Tepat indikasi (hanya untuk operasi bersih terkontaminasi, pemakaian implant dan protesis,

atau operasi dengan resiko tinggi seperti bedah vaskuler, atau bedah jantung).

Tepat cara pemberian harus diberikan secara I.V. 2 jam sebelum insisi dilakukan .

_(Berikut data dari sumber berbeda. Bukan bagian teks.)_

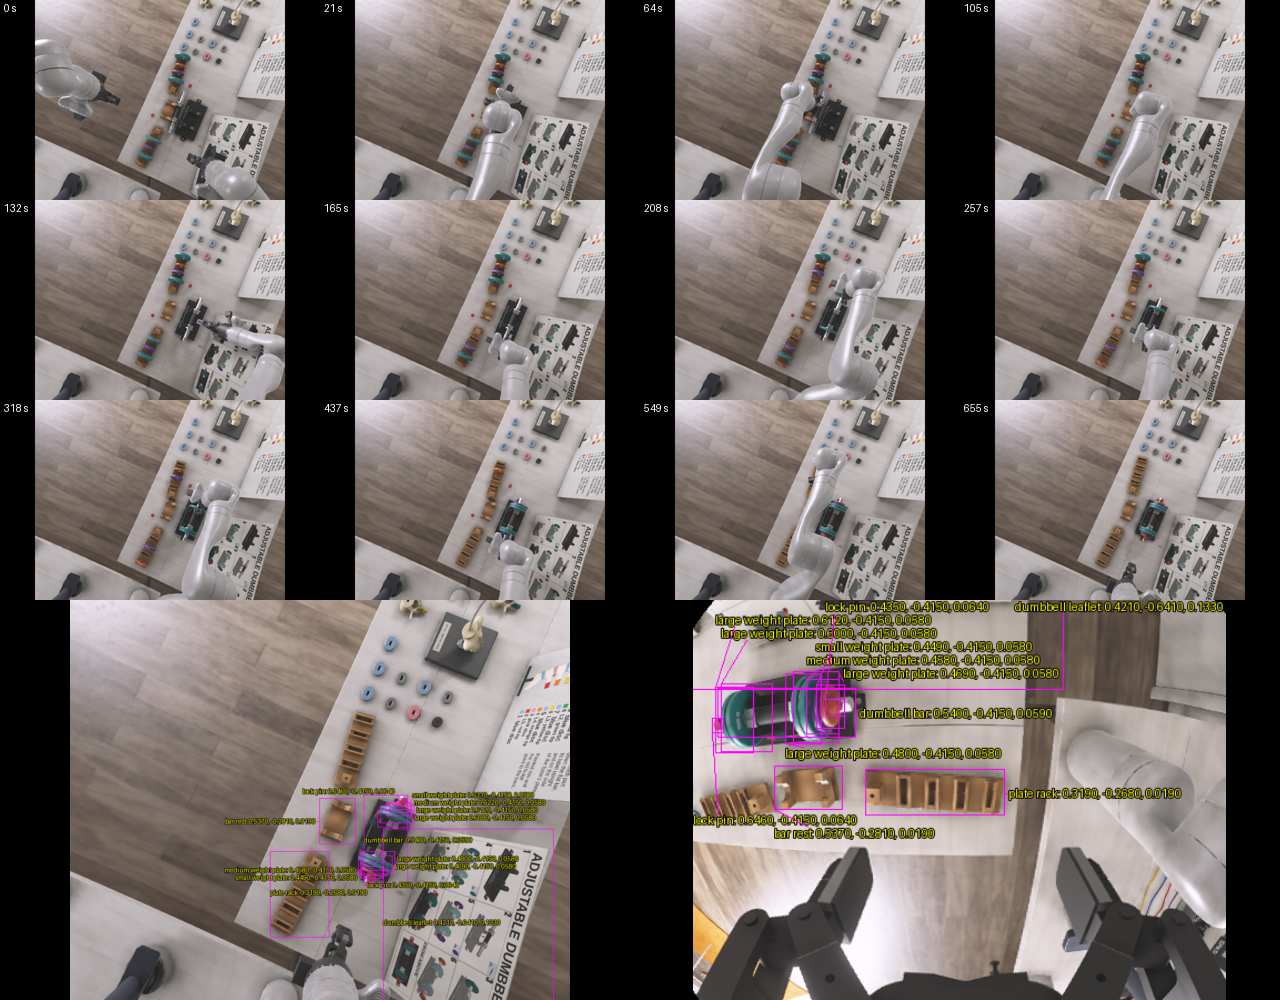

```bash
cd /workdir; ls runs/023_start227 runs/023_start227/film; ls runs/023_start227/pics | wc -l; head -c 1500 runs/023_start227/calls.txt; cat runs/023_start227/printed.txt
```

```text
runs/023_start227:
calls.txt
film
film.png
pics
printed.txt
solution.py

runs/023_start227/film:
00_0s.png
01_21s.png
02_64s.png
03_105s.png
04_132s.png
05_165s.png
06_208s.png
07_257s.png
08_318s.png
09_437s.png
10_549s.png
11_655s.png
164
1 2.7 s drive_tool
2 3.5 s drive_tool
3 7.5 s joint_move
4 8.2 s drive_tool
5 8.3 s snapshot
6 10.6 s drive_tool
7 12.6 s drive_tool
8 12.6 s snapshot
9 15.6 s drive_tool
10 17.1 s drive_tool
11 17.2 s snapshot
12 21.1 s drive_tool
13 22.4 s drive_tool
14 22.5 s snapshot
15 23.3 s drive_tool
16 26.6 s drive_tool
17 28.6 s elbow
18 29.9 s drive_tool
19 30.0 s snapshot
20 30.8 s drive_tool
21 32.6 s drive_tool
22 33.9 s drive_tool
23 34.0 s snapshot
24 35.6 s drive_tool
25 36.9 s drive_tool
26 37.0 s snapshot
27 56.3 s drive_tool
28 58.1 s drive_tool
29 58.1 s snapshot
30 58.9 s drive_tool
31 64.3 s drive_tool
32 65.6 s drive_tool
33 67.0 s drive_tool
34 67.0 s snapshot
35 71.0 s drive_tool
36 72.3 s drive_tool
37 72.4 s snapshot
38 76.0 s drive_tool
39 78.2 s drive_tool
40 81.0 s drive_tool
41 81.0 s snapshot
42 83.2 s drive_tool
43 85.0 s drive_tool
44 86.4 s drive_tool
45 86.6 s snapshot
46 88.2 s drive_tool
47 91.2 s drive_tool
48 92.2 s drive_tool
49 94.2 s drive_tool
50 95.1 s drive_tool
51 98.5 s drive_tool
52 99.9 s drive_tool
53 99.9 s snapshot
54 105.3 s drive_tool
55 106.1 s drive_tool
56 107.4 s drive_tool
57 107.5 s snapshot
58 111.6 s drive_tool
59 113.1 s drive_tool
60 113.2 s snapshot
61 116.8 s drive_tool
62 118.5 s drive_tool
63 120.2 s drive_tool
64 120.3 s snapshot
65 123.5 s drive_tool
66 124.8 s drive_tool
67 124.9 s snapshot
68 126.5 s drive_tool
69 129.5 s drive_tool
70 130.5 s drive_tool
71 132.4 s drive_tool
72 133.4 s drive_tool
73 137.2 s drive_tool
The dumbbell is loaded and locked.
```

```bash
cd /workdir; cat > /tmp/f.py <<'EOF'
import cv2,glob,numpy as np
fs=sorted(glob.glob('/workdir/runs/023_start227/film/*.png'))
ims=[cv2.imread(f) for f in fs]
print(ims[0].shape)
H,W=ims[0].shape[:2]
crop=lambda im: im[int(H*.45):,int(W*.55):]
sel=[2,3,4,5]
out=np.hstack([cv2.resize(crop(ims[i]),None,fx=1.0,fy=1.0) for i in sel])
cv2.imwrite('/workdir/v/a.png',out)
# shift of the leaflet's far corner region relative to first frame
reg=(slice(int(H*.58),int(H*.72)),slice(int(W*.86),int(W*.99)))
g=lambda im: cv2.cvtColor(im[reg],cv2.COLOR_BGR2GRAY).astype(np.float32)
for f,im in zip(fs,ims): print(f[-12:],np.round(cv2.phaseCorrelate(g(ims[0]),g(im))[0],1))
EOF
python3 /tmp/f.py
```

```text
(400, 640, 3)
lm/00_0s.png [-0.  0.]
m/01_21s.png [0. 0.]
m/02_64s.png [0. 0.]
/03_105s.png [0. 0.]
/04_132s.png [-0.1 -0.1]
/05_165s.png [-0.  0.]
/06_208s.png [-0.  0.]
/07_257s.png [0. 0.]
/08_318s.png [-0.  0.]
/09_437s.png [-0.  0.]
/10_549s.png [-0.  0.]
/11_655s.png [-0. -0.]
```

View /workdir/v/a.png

Tepat jenis (sesuai dengan mikroorganisme yang sering menjadi penyebab Infeksi Luka

Operasi).

Kondisi Luka. Pada pre operasi ikut berperan dalam terjadinya infeksi. Luka terbuka karena

adanya kecelakaan maka lebih beresiko terjadinya infeksi luka operasi.


e.

Fraktur

Cara terbaik unuk menghindari fraktur disamping tekanan terkontrol adalah dengan
menggunakan gambar sinar-X sebelum melakukan pembedahan. Akar yang mengalami
delaserasi atau getas atau yang dirawat endodontic sering mengharuskan dilakukannya
perubahan pada rencana pembedahan, biasanya dimulai dari prosedur pencabutan dengan tang
(close prosedure) sampai melakukan pembukaan flap. Apabila sesudah dilakukan pencabutan
dengan tang menggunakan tekanan terkontrol tidak terjadi luksasi dan dilatasi alveolus, ini
menunjukkan perlunya dilakukan pembedahan. Pengenalan adanya fraktur biasanya secara klinik
dan mudah terlihat, kecuali untuk fraktur mandibula (Pedersen, 1996)
f.

Neuralgia, dapat ditangani dengan dilakukan microvascular decompression secara benar,

keluhan akan hilang. Pada umumnya kerusakan saraf akan mengalami perbaikan secara spontan
terutama saraf alveolaris inferior karena terletak dalam kanalis mandibula sehingga ujung-ujung
saraf yang rusak dapat dengan lebih baik mendekat secara spontan (Pogrel, 1990).